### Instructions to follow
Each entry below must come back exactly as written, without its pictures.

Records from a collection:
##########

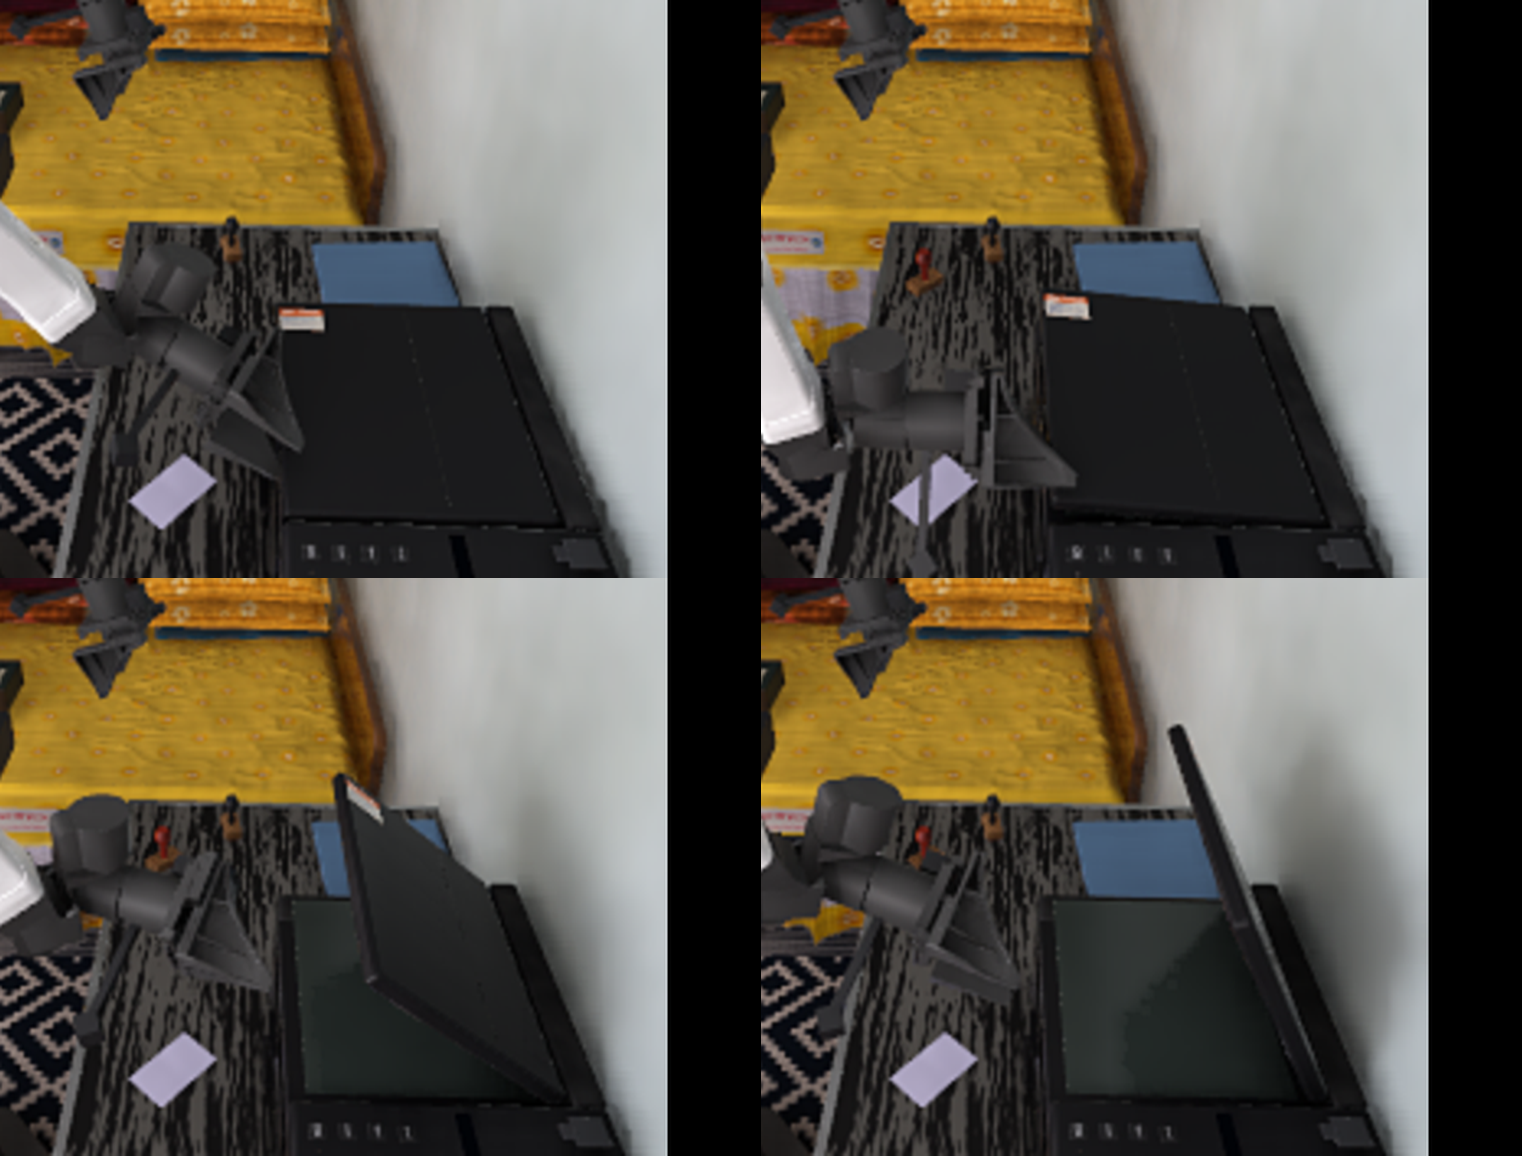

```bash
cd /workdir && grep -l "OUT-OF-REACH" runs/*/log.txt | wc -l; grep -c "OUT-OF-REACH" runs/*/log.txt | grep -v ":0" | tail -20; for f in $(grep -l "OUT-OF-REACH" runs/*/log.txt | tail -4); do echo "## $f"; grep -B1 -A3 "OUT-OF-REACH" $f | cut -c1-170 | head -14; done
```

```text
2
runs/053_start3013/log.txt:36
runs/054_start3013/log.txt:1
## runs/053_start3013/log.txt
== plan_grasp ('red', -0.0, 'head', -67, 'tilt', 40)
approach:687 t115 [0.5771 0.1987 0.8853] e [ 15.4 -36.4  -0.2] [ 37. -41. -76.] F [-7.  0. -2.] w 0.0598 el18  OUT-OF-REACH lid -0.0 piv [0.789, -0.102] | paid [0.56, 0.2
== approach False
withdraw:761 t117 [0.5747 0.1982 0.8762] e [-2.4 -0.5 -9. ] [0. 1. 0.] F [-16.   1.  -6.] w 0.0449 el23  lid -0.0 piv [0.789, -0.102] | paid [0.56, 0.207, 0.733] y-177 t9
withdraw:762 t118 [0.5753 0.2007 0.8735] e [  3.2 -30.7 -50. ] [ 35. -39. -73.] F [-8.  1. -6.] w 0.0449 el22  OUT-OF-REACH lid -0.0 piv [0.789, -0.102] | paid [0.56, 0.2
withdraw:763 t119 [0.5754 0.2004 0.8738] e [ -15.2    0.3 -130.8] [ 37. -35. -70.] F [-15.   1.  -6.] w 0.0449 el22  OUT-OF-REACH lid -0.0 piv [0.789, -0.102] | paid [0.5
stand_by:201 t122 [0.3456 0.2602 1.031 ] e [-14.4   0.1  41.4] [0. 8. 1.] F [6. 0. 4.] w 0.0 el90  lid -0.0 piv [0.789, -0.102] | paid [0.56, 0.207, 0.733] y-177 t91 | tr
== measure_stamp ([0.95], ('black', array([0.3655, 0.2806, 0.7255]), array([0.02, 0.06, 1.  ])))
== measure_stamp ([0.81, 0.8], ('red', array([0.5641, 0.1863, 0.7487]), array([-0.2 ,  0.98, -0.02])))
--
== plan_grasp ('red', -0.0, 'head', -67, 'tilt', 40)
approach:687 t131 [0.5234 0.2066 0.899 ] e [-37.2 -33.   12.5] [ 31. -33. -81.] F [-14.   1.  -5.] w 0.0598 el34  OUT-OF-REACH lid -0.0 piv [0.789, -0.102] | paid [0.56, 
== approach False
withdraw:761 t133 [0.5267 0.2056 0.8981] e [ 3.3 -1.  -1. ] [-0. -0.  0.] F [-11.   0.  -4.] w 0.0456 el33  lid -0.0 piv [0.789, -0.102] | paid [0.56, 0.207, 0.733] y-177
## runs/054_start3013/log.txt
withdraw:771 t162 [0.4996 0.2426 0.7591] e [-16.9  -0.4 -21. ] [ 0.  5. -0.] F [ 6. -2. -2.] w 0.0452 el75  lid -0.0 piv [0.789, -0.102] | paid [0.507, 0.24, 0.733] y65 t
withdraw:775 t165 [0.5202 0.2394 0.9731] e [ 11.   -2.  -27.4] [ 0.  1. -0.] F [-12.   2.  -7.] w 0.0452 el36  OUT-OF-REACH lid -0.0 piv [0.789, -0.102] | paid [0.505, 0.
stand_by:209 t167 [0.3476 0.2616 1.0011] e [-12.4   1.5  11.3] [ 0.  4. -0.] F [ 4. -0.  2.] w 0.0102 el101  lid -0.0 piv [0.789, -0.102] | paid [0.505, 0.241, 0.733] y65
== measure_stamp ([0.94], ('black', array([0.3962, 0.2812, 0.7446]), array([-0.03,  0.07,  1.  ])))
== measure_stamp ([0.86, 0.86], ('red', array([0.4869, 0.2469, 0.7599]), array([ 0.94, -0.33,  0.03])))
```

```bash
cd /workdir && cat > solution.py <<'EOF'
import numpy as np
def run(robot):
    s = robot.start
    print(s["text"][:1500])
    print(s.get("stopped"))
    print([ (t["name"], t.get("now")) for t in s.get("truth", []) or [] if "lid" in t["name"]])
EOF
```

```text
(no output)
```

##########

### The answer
```bash
cd /workdir && grep -l "OUT-OF-REACH" runs/*/log.txt | wc -l; grep -c "OUT-OF-REACH" runs/*/log.txt | grep -v ":0" | tail -20; for f in $(grep -l "OUT-OF-REACH" runs/*/log.txt | tail -4); do echo "## $f"; grep -B1 -A3 "OUT-OF-REACH" $f | cut -c1-170 | head -14; done
```

```text
2
runs/053_start3013/log.txt:36
runs/054_start3013/log.txt:1
## runs/053_start3013/log.txt
== plan_grasp ('red', -0.0, 'head', -67, 'tilt', 40)
approach:687 t115 [0.5771 0.1987 0.8853] e [ 15.4 -36.4  -0.2] [ 37. -41. -76.] F [-7.  0. -2.] w 0.0598 el18  OUT-OF-REACH lid -0.0 piv [0.789, -0.102] | paid [0.56, 0.2
== approach False
withdraw:761 t117 [0.5747 0.1982 0.8762] e [-2.4 -0.5 -9. ] [0. 1. 0.] F [-16.   1.  -6.] w 0.0449 el23  lid -0.0 piv [0.789, -0.102] | paid [0.56, 0.207, 0.733] y-177 t9
withdraw:762 t118 [0.5753 0.2007 0.8735] e [  3.2 -30.7 -50. ] [ 35. -39. -73.] F [-8.  1. -6.] w 0.0449 el22  OUT-OF-REACH lid -0.0 piv [0.789, -0.102] | paid [0.56, 0.2
withdraw:763 t119 [0.5754 0.2004 0.8738] e [ -15.2    0.3 -130.8] [ 37. -35. -70.] F [-15.   1.  -6.] w 0.0449 el22  OUT-OF-REACH lid -0.0 piv [0.789, -0.102] | paid [0.5
stand_by:201 t122 [0.3456 0.2602 1.031 ] e [-14.4   0.1  41.4] [0. 8. 1.] F [6. 0. 4.] w 0.0 el90  lid -0.0 piv [0.789, -0.102] | paid [0.56, 0.207, 0.733] y-177 t91 | tr
== measure_stamp ([0.95], ('black', array([0.3655, 0.2806, 0.7255]), array([0.02, 0.06, 1.  ])))
== measure_stamp ([0.81, 0.8], ('red', array([0.5641, 0.1863, 0.7487]), array([-0.2 ,  0.98, -0.02])))
--
== plan_grasp ('red', -0.0, 'head', -67, 'tilt', 40)
approach:687 t131 [0.5234 0.2066 0.899 ] e [-37.2 -33.   12.5] [ 31. -33. -81.] F [-14.   1.  -5.] w 0.0598 el34  OUT-OF-REACH lid -0.0 piv [0.789, -0.102] | paid [0.56, 
== approach False
withdraw:761 t133 [0.5267 0.2056 0.8981] e [ 3.3 -1.  -1. ] [-0. -0.  0.] F [-11.   0.  -4.] w 0.0456 el33  lid -0.0 piv [0.789, -0.102] | paid [0.56, 0.207, 0.733] y-177
## runs/054_start3013/log.txt
withdraw:771 t162 [0.4996 0.2426 0.7591] e [-16.9  -0.4 -21. ] [ 0.  5. -0.] F [ 6. -2. -2.] w 0.0452 el75  lid -0.0 piv [0.789, -0.102] | paid [0.507, 0.24, 0.733] y65 t
withdraw:775 t165 [0.5202 0.2394 0.9731] e [ 11.   -2.  -27.4] [ 0.  1. -0.] F [-12.   2.  -7.] w 0.0452 el36  OUT-OF-REACH lid -0.0 piv [0.789, -0.102] | paid [0.505, 0.
stand_by:209 t167 [0.3476 0.2616 1.0011] e [-12.4   1.5  11.3] [ 0.  4. -0.] F [ 4. -0.  2.] w 0.0102 el101  lid -0.0 piv [0.789, -0.102] | paid [0.505, 0.241, 0.733] y65
== measure_stamp ([0.94], ('black', array([0.3962, 0.2812, 0.7446]), array([-0.03,  0.07,  1.  ])))
== measure_stamp ([0.86, 0.86], ('red', array([0.4869, 0.2469, 0.7599]), array([ 0.94, -0.33,  0.03])))
```

```bash
cd /workdir && cat > solution.py <<'EOF'
import numpy as np
def run(robot):
    s = robot.start
    print(s["text"][:1500])
    print(s.get("stopped"))
    print([ (t["name"], t.get("now")) for t in s.get("truth", []) or [] if "lid" in t["name"]])
EOF
```

```text
(no output)
```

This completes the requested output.